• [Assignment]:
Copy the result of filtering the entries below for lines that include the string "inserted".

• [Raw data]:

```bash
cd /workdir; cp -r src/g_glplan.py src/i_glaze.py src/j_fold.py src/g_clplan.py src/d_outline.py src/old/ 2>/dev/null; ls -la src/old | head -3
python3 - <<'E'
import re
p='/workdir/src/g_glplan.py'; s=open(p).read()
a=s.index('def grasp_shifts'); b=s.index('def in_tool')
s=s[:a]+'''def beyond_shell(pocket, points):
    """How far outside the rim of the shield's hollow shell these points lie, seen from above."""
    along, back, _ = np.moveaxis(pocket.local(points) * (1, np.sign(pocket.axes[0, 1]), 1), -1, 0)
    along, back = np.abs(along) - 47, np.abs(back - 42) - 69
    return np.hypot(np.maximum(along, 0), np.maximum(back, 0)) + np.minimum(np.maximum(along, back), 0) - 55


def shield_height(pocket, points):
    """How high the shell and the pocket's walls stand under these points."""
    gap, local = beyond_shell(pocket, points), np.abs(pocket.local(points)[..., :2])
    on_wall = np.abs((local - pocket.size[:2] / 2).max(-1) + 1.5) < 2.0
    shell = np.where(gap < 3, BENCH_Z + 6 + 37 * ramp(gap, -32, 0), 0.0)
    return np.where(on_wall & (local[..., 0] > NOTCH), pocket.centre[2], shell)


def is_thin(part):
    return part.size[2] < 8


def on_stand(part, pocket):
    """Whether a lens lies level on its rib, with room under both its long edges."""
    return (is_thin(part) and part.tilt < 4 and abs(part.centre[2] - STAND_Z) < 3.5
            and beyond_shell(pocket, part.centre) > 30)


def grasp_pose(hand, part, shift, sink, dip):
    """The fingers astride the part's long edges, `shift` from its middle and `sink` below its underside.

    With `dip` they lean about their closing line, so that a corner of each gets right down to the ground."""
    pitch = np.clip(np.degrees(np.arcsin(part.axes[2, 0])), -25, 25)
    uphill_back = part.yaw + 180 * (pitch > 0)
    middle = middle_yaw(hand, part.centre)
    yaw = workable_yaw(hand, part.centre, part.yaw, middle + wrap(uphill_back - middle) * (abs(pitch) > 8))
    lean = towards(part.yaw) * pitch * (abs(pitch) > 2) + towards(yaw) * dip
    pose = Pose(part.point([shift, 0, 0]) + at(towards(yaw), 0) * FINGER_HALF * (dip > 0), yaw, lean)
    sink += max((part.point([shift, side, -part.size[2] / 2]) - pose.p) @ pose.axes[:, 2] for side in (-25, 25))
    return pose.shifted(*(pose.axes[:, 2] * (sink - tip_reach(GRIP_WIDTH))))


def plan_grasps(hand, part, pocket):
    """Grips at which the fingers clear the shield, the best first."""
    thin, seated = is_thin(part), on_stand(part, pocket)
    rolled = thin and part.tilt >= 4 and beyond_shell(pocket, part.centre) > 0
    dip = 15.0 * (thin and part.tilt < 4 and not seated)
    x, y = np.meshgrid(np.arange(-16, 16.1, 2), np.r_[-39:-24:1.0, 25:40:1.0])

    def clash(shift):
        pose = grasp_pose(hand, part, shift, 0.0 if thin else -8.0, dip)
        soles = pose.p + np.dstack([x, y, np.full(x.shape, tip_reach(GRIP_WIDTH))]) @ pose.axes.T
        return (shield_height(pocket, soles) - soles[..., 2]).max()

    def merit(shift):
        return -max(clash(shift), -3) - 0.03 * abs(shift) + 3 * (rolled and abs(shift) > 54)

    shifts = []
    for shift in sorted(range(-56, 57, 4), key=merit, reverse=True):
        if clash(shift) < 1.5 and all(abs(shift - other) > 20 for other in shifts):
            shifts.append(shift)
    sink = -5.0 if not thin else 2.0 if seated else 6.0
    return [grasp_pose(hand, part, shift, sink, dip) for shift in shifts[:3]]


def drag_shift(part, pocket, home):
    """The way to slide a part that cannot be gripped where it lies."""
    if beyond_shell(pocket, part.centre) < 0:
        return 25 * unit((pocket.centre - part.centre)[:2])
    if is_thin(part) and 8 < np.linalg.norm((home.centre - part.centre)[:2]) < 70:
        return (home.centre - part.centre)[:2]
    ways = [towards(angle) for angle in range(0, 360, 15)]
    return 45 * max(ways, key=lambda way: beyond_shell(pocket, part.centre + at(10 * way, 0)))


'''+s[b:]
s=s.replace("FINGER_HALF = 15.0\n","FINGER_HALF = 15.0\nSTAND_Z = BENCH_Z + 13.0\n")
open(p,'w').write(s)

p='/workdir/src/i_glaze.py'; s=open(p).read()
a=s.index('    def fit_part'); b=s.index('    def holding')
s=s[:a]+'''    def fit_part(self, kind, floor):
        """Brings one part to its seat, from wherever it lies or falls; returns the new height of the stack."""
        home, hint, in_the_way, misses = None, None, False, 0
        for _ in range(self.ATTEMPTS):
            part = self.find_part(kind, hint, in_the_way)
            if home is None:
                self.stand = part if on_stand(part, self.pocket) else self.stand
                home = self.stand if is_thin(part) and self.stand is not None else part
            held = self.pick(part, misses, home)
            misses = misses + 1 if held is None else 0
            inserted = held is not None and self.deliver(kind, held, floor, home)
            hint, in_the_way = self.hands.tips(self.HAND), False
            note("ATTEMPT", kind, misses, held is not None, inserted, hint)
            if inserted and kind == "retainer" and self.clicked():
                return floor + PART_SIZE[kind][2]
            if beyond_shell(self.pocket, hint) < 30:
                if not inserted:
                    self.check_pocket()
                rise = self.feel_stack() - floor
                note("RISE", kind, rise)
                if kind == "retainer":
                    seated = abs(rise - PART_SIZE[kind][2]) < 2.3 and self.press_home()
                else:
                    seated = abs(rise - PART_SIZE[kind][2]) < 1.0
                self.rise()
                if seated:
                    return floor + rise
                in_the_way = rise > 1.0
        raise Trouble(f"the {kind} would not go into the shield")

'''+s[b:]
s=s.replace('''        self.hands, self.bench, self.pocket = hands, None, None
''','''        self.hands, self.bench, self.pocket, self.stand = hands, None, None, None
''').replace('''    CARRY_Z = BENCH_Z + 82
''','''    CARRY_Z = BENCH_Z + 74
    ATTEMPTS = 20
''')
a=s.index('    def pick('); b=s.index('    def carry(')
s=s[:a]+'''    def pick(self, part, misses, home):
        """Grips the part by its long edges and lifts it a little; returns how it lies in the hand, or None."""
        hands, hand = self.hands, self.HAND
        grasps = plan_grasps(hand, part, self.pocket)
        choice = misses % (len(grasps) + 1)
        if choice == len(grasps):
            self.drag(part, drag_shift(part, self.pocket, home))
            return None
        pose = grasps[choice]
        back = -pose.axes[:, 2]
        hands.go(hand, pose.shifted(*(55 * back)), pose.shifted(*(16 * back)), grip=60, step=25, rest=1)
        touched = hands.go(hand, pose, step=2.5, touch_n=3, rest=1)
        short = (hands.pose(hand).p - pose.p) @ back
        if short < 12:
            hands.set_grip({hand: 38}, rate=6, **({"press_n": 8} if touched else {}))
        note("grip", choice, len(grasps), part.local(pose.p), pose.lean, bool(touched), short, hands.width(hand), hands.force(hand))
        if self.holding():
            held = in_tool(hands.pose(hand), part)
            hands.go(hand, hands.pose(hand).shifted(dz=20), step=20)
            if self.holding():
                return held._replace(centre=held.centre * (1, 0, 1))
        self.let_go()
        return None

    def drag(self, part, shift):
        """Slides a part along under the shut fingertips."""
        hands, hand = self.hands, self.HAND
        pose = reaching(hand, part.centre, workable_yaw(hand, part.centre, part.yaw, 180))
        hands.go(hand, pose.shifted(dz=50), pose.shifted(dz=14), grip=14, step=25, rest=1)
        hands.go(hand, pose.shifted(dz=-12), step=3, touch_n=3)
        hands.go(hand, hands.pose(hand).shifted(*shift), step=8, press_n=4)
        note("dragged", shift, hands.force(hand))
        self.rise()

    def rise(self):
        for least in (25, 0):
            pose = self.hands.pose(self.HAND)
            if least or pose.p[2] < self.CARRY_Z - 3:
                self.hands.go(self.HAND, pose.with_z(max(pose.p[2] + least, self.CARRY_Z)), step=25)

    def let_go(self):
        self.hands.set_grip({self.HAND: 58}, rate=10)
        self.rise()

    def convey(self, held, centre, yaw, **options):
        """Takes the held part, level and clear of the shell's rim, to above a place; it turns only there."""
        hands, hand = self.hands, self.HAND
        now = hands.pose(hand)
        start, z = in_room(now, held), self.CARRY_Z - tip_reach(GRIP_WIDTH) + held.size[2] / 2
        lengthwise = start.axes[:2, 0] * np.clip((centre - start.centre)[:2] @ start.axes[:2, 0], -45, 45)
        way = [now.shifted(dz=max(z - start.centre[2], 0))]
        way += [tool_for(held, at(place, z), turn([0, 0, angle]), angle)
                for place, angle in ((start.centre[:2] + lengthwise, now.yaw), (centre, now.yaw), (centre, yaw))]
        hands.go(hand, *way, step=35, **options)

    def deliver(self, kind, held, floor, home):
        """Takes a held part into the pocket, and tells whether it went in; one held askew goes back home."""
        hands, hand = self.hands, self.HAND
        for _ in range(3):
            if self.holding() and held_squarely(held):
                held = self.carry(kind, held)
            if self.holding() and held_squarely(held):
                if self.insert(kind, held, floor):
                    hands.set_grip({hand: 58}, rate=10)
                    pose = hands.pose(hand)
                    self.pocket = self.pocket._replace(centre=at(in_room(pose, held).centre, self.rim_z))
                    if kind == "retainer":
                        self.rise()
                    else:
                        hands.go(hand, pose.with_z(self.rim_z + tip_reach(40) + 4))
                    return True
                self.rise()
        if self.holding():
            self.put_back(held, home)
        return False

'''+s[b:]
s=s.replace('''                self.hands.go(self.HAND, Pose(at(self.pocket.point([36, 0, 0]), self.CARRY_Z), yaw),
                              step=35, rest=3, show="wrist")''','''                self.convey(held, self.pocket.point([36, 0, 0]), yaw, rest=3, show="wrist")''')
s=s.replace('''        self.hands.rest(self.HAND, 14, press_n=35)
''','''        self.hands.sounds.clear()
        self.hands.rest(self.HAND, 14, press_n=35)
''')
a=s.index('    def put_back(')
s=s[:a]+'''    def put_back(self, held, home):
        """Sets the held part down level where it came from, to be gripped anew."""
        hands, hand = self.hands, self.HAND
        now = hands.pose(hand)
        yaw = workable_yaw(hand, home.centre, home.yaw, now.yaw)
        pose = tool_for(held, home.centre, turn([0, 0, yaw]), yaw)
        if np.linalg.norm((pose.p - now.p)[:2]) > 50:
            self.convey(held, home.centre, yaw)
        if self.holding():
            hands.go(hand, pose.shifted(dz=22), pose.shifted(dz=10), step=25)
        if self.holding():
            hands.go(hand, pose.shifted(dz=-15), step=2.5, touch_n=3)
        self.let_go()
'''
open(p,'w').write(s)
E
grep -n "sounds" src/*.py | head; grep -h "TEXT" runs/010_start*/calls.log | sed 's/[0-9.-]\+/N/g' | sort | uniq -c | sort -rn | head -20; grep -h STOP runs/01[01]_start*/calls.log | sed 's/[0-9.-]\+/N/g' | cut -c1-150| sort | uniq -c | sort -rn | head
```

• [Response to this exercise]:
            inserted = held is not None and self.deliver(kind, held, floor, home)
            note("ATTEMPT", kind, misses, held is not None, inserted, hint)
            if inserted and kind == "retainer" and self.clicked():
                if not inserted:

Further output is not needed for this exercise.